Being able to apply what we've learned using the existing tree in a conversational structure that can be quickly applied will be great!



Thank you for explaining to me what is going on here. I was just very worried that you were neglecting grammar and how Duolingo teaches languages.



That's what I was worrying about. Duolingo is unique in the way it teaches languages because it is very similar in the way we learn our native languages (we start off with very simple words and build on that with more difficult words and then sentences). So, turning Duolingo into a boring, old, and useless phrasebook would kill my love for the site.

Phase 2 needs to be included in the new tree. :)


Thanks so much that helps a lot!!


Maith thu, a chara! Very excited to hear Tree 2.0 is on the move again. I'm wild about Irish and someday I'm going to be able hold intelligent (or at least intelligible) conversations as Gaelige.

This young man gave a TED talk about the beauty of the Irish language in Berkeley this year. (I think he used to play Jeaic in the Aifric series). Very much oriented to the international community and possibly cringe-worthy for people who speak Irish everyday. But I liked it. Áilleacht na Gaeilge, the beauty of the Irish language, is what has lured me on through 100's of hours of learning. Gutsy of him to give the "Lament of the Three Marys" a go.

For learning the basics of Irish, I haven't found anything even remotely close to Duolingo. A terrific resource. Can't wait for the new, improved version.


Gura míle, a Heather. Dónall may have tailored his talk to an international audience, but his message is true and I'm impressed that he told it so compellingly.


This young man gave a TED talk about the beauty of the Irish language.

Go raibh maith agat, a Heather. Bhí sé sin go hálainn!


Tá sé sin go hiontach! That's wonderful!

I've been learning Gaeilge for about two months, /ever since I discovered Duo/ and thoroughly enjoying every single lesson here.

I've seen that some of the older Duo trees already have their expanded/improved versions 2.0 or even higher, so I've been hoping for the new version of the Irish course too, my absolutely FAVOURITE Duo tree... And now I'm simply thrilled and delighted to read the news :]

Ag foghlaim Gaeilge an caitheamh aimsire atá agam. Is aoibheann liom an teanga seo!

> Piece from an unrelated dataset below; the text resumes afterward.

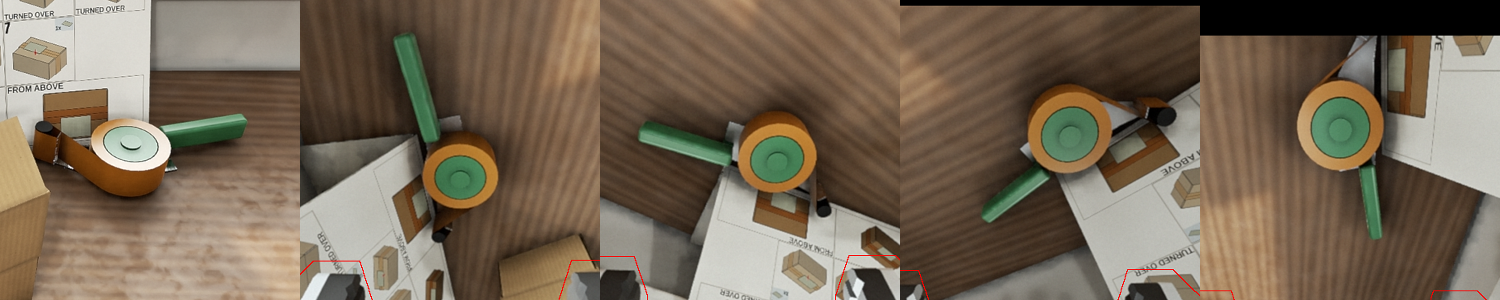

Ok, I confess that I've learned those particular sentences outside of Duo, and they're a wee bit more difficult than my current beginner level of lessons here, but:

a] it is this Duo course which encourages me to slowly and shyly search for some other Irish resources in the wilderness of the Internet, and

b] those two sentences still describe my enthusiastic attitude towards not only Irish language in general, but towards this Duo course in particular :]

And I enjoy all of it: not just the tree itself and every lightbulb of 'tips and notes' which help me to understand a little bit more, but I also love this forum. The discussions between beginners and some more experienced learners/contributors, written under almost every single 'sentence excercise' here are invaluable. I even genuinely enjoy the /apparently controversial for some users/, human voice in the recordings. I think the timbre of that lady's voice is truly beautiful and I honestly prefer it to every computer generated voice in other language courses here on Duo. It adds so much authentic, believable emotions to the enchanting rhytm and melody of the language itself - it actually helps me to understand /or rather feel/ what is being said even before I read the translation sometimes...

In short - I'm delighted with the Irish course, I'm all eager to learn more and I just can't wait for the new tree :] I hope that that by the time it's released I will have learned all the lessons of the current version of the course.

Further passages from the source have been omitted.